Спящая - Мария Евгеньевна Некрасова
– В школу-то идём? – Миха так и стоял в куртке, перекладывая из руки в руку свой рюкзак.
– Иди, – говорю. – Мне ещё в аптеку бежать.
– Я сбегаю! – подхватил Миха и подмигнул. – Ты с ними побудь. Дед, похоже, не выспался, подмени его.
Ну кто, скажите, пропустит такой уважительный предлог прогулять школу! Дед Артём был занят и не мог нам помешать, Миха удачно примазался, и, хотя поводов было мало, мы захихикали, как первоклашки.
* * *
Докторша дала Михе внушительный список, и он быстро ретировался. Школьный автобус к тому моменту уже, наверное, проехал полдороги, так что дед Артём не смог бы меня выгнать, даже если бы захотел. Выглядел он не многим лучше Катьки, наверное, ночь не спал. Проводив докторшу и Миху, посмотрел на меня краснющими глазами:
– Добился своего, прогульщик? Всё отцу скажу! Не стыдно?
Мне было не стыдно. Я отпустил его подремать, а сам проскользнул к Катьке.
Она не спала – так, лежала, прикрыв глаза. Гончая опять бросила на меня недовольный взгляд, но сесть позволила. Как же Катька так заболеть-то ухитрилась…
– А ещё они могут помогать… – она это бубнила вроде мне, но всё равно себе под нос.
– Спи, Кать. Потом расскажешь.
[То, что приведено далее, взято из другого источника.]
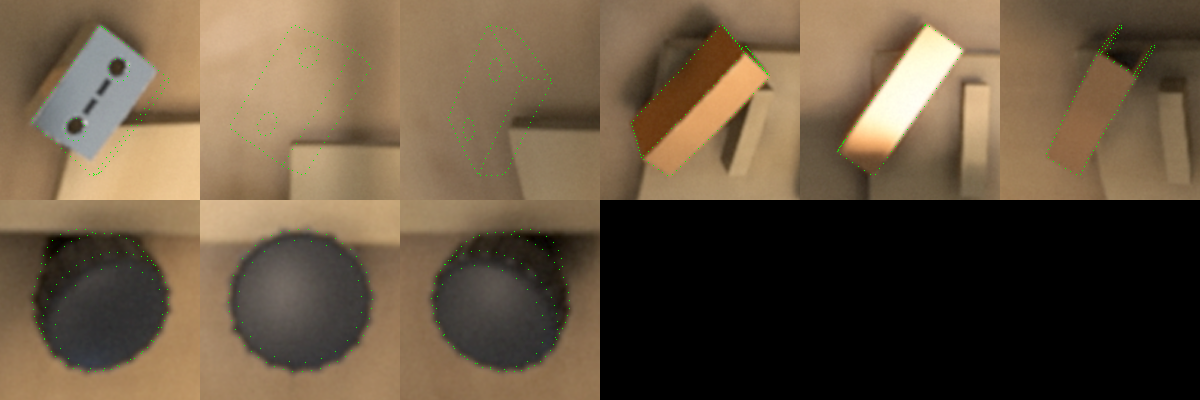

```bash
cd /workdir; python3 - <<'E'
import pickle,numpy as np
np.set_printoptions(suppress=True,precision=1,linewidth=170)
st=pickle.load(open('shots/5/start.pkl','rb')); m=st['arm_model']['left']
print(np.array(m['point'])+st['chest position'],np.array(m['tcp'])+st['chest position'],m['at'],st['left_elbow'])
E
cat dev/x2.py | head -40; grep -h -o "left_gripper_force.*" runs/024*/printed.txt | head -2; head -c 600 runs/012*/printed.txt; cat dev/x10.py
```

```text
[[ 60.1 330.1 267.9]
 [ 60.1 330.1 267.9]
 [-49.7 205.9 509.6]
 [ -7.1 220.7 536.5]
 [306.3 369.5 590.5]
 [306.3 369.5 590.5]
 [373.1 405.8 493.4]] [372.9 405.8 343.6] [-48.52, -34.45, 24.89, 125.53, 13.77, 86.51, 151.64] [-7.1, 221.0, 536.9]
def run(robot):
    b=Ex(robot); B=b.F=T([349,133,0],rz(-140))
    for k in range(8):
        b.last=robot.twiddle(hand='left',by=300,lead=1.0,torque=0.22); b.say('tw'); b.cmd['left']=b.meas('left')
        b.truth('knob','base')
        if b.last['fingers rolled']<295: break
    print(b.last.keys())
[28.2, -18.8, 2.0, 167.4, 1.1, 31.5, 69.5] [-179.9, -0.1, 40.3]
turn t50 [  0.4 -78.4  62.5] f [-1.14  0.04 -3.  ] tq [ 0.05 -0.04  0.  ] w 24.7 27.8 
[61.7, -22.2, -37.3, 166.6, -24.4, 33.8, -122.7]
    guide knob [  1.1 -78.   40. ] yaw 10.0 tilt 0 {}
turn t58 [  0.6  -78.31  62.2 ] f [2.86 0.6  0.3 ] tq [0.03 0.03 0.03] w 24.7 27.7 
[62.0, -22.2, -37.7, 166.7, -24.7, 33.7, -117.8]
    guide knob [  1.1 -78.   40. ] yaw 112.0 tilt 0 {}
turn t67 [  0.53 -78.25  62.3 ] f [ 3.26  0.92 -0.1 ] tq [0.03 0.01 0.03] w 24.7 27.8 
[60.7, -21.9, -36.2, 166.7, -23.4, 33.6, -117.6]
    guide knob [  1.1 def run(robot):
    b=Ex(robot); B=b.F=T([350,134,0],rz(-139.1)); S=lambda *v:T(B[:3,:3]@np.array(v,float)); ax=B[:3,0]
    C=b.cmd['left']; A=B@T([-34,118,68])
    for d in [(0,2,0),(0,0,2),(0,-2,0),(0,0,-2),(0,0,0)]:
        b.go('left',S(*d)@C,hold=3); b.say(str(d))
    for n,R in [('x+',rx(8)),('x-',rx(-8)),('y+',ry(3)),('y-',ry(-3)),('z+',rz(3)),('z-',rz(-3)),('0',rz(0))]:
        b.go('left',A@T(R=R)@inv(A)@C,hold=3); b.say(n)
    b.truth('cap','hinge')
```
Я никуда не уйду.
– Это важно. Тор сказал, что деревья – это важно…
Я даже не сразу понял, о ком она, что за Тор: сперва деревья, потом Тор… Но по ноге меня мазнула грязная шерсть, и я сразу вспомнил: собака! Катька назвала так собаку!
– Он с тобой разговаривает?
– Да. Он очень добрый и любит лес и реку. И ещё Лесную девочку. Только они поссорились из-за меня.
– Какую ещё девочку?!
– Лесную. Она не мёрзнет. – Катька подняла на меня красные больные глаза. – Представляешь, Ром, на дворе осень – а она в одном сарафане. Я спрашиваю: «Тебя куртку надевать не заставляют?», – а она смеётся. Почему её не заставляют надевать куртку, она же маленькая, как я, она простудится…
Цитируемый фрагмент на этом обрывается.